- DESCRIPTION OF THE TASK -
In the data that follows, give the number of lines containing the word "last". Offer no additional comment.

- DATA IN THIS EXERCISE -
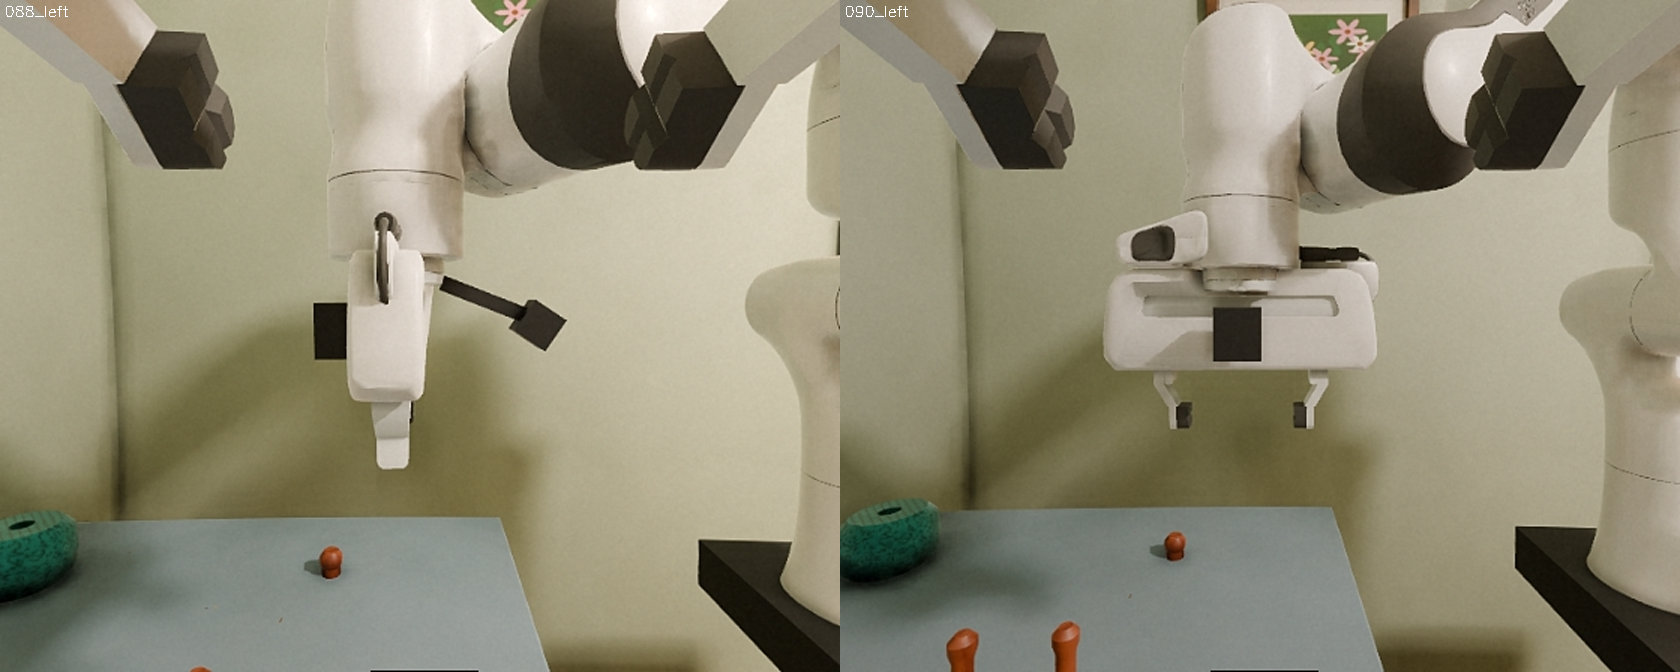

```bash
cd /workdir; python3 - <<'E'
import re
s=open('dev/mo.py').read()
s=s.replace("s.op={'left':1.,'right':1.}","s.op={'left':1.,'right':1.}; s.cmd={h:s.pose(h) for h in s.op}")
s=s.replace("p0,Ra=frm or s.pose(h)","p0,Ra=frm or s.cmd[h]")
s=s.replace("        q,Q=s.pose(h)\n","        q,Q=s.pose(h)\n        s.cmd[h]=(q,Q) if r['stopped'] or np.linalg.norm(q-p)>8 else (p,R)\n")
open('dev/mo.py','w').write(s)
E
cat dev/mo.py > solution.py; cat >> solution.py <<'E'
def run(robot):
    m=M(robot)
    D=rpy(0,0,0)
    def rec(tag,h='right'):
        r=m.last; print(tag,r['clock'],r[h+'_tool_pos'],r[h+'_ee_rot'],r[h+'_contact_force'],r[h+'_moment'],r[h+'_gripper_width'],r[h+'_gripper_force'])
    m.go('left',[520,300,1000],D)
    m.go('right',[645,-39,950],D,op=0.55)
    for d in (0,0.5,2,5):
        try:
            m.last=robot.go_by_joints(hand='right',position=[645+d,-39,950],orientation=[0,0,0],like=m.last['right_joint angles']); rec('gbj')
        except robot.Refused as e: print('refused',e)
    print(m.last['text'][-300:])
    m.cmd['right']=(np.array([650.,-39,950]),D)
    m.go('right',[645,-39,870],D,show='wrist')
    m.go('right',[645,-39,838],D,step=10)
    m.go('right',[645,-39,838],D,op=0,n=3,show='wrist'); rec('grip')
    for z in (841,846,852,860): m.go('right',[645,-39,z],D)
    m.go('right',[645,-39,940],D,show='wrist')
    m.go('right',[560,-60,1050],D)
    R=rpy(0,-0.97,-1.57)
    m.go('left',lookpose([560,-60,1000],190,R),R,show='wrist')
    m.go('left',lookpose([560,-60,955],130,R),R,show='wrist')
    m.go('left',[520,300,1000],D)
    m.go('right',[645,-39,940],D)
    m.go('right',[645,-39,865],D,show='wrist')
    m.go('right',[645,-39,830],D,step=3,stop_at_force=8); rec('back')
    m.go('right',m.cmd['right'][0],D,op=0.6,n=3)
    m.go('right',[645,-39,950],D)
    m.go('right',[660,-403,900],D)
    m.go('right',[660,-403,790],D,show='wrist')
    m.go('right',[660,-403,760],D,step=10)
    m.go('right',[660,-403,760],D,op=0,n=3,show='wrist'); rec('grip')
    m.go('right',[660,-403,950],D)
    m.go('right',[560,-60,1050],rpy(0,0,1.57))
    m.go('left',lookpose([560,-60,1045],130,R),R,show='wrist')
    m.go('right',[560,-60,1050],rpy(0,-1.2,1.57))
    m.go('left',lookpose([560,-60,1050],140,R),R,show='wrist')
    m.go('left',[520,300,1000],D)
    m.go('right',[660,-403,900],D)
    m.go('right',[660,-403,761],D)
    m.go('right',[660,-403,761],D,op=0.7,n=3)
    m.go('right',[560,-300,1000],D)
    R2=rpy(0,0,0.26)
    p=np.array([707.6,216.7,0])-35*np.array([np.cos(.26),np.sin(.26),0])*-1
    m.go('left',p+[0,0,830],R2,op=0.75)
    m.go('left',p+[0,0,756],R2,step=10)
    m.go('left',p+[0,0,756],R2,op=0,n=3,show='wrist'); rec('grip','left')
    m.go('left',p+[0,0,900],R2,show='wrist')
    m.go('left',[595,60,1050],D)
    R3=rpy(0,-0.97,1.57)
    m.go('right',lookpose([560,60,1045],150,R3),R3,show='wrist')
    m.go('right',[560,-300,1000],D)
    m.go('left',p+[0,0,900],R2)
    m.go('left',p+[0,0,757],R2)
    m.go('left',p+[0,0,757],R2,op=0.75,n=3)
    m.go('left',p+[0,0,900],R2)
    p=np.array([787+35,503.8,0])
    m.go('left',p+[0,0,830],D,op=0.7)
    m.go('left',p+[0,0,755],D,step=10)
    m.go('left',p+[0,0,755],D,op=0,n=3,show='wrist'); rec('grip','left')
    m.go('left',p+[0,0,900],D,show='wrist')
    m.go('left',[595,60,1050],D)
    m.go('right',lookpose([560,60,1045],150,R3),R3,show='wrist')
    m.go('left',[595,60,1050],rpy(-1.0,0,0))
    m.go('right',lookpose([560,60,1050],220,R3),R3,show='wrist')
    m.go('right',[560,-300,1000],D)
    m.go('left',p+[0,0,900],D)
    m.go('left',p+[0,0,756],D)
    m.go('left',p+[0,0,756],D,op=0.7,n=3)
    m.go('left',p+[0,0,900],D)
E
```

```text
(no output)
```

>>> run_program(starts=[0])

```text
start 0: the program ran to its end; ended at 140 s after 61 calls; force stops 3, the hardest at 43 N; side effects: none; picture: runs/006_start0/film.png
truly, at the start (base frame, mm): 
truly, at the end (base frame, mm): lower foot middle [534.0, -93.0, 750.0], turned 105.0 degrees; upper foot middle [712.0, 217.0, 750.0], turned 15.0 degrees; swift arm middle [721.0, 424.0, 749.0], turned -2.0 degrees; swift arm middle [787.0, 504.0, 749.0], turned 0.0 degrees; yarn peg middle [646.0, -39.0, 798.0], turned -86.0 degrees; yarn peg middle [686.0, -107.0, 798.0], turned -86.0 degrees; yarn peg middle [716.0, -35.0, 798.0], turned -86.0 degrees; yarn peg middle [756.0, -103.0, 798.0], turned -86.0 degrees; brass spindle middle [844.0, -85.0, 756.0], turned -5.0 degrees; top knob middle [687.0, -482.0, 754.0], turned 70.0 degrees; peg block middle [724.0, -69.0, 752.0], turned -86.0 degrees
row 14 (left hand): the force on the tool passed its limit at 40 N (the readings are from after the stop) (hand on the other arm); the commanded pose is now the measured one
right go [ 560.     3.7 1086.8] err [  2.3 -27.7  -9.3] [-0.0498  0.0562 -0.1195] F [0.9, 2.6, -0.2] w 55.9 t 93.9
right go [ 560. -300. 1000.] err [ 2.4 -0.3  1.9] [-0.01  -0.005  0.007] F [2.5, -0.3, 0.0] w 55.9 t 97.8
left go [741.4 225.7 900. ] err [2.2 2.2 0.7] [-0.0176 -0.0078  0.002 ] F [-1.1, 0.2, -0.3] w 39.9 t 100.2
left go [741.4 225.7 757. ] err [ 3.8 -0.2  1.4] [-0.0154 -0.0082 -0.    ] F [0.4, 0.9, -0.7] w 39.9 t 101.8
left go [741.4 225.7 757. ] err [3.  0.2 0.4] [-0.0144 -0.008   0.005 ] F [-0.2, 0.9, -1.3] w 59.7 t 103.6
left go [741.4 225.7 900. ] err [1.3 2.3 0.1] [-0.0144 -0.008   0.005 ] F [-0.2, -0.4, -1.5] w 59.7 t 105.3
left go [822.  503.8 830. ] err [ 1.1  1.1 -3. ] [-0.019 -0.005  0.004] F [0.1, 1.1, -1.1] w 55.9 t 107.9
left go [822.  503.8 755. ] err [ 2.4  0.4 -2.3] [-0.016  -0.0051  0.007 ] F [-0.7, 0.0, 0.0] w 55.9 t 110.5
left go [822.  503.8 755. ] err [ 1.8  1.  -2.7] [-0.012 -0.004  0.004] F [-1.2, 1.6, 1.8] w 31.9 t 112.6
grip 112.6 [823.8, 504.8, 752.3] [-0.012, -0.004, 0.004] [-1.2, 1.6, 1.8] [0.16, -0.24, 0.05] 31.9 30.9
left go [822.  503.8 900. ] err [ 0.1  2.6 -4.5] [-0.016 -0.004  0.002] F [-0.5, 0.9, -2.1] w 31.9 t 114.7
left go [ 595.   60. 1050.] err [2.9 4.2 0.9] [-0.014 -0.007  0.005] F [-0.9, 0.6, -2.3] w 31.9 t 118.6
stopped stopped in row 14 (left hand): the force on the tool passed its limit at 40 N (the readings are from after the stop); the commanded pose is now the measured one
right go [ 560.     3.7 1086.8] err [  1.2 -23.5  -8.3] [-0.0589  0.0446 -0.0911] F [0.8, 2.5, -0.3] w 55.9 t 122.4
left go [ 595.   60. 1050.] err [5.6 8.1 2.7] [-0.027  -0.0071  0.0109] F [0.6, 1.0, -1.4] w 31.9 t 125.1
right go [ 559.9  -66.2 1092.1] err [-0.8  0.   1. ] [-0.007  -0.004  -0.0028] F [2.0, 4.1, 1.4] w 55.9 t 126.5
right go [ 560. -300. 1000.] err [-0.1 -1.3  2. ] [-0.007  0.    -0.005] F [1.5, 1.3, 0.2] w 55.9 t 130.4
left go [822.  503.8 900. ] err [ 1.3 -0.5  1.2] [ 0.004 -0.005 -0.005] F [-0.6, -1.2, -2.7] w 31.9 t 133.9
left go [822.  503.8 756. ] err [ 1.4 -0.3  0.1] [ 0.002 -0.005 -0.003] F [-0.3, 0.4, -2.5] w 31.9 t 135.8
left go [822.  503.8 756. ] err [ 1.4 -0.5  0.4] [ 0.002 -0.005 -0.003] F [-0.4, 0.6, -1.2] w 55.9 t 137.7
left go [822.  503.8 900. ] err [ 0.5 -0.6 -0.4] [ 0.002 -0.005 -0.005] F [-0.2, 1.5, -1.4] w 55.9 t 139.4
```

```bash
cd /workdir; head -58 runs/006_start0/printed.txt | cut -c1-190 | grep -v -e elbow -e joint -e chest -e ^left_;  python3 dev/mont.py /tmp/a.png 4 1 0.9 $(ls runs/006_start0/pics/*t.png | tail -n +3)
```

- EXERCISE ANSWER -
3